Zeca e Kelly Cristina

(Escrito em 10 de abril de 2014)

O ônibus estava cheio. 132. Central - Leblon. 

Estava na Rio Branco, às 18h30, voltando pra casa. Entrei nele, mesmo cheio.

Encontrei um lugar, lá no fundo, no último banco.

Zeca estava na janela. Sobrou meio-banco para mim. Ele era um rapaz grande. Parecia alto e, era gordo. Não gordinho/fofo/acima do peso. Gordo. 

Zeca, no entanto, não se preocupava com a sua gordura. Sentei ao seu lado.

- Com licença.

Ele me olhou. Não me respondeu. Não se ajeitou. Apenas me olhou.

Ficou apertado para mim. Apertado para ele. Ele estava habituado a isso. Ficou feliz com o aperto. Poucos eram os que sentavam ao seu lado no ônibus. Ele era grande, as pessoas viam. E, além de gordo, negro. Zeca ficava meio puto com o preconceito com a sua cor e o seu peso, mas nem pensava muito nisso. 

Zeca tinha 33 anos e morava no bairro da Saúde, próximo à Central do Brasil. Já teve vários empregos ao longo da sua vida: garçom, porteiro, ascensorista, segurança, vendedor. Agora, estava indo fazer um bico de segurança numa danceteria, em Ipanema. Um colega o indicou. Era o porteiro. 

Mora com a mãe, uma senhora já bem idosa. Tem quatro irmãos, todos mais velhos. É solteiro e não tem filhos. Até gostaria de ter filhos. Com a Kelly Cristina, a Kellyzinha.

Quando o ônibus pegou o Aterro, ele tirou o celular do bolso da blusa. Um Nokia bem velhinho...

- Alô. Oi. Tudo bom? Não tá querendo falar comigo? Quê? Tu não me atende, pô... É, te liguei. Três vezes. Tá fugindo? Oi? Alô? Alô?

Olha para o celular, enquanto resmunga... "É, caiu essa bosta. Esse celular velho é uma merda... Meu Galaxy vai voltar do conserto e vou devolver esse pra mãe... Mas eu ligo de novo".
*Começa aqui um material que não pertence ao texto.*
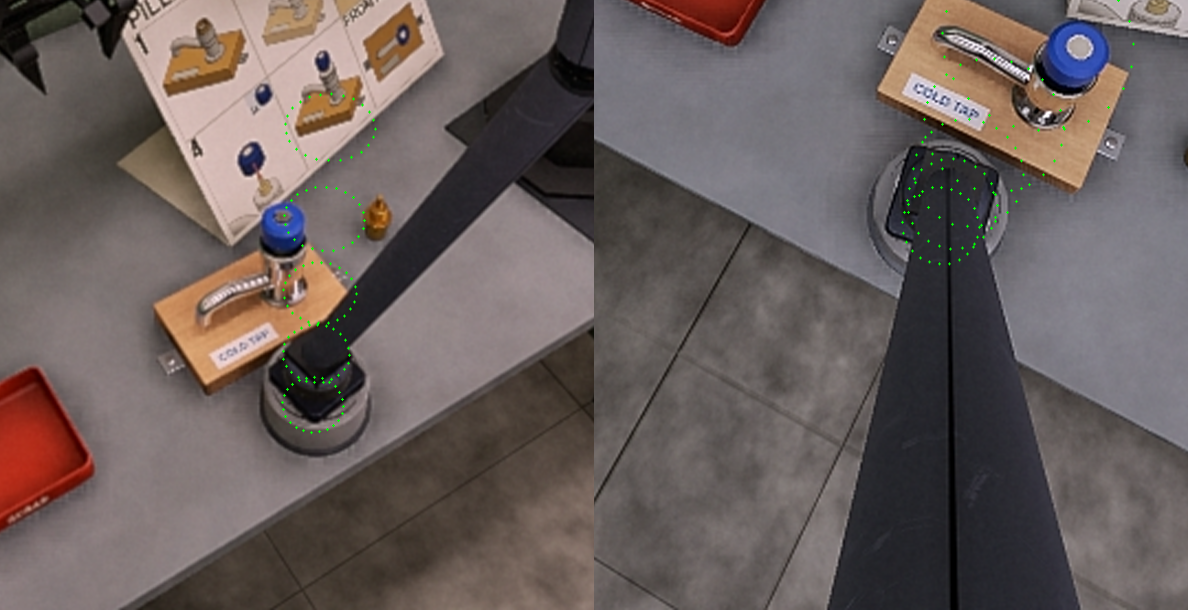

- Oi! [Sorrindo]. É, caiu. E aí? Não tá me atendendo? É, agora atendeu. E aí, tá tudo bem? Tá. Tudo bem. Fim de semana? Eu tou no ônibus. É, no ônibus. Não. Não posso dizer. Tá cheio. Não posso dizer o que eu vou fazer. O que eu vou não, né? O que eu quero. Porque já tem o que, né, Kellyzinha? Duas semanas. Tá me dispensando, né, gatinha? É, dispensando. As amigas, sei. Prefere elas, né? Mas elas não dão o carinho daqui do negão. Então, sexta-feira? Alô? Alô?

Zeca olha o celular novamente. "Merda. Porra, na hora, mermão?"

- Kellyzinha? Oi, sou eu. Toda hora que passa no túnel esse negócio cai. Olha só, vou te mandar a real. Quero tu, minha preta. Sexta-feira. De novo. Duas semanas é muito tempo, né? Então. As amigas? Vai sair com as amigas? E no sábado? Sábado você trabalha? Não, né? Então, bora sábado? Vai ver? Mas tu não tá com saudades? Eu tou, pretinha. Cheio de saudades. Ai..., tou no ônibus... Te ligo de noite, tá? A gente combina. Sábado. Te pego. Alô? Alô?

"Bosta de celular. Amanhã eu pego o meu na autorizada e a Kellyzinha vai ver só o que é uma ligação que não é interrompida..."

Eu precisei saltar do ônibus, mas deixei Zeca sorrindo, sozinho, olhando pro lado de fora da janela.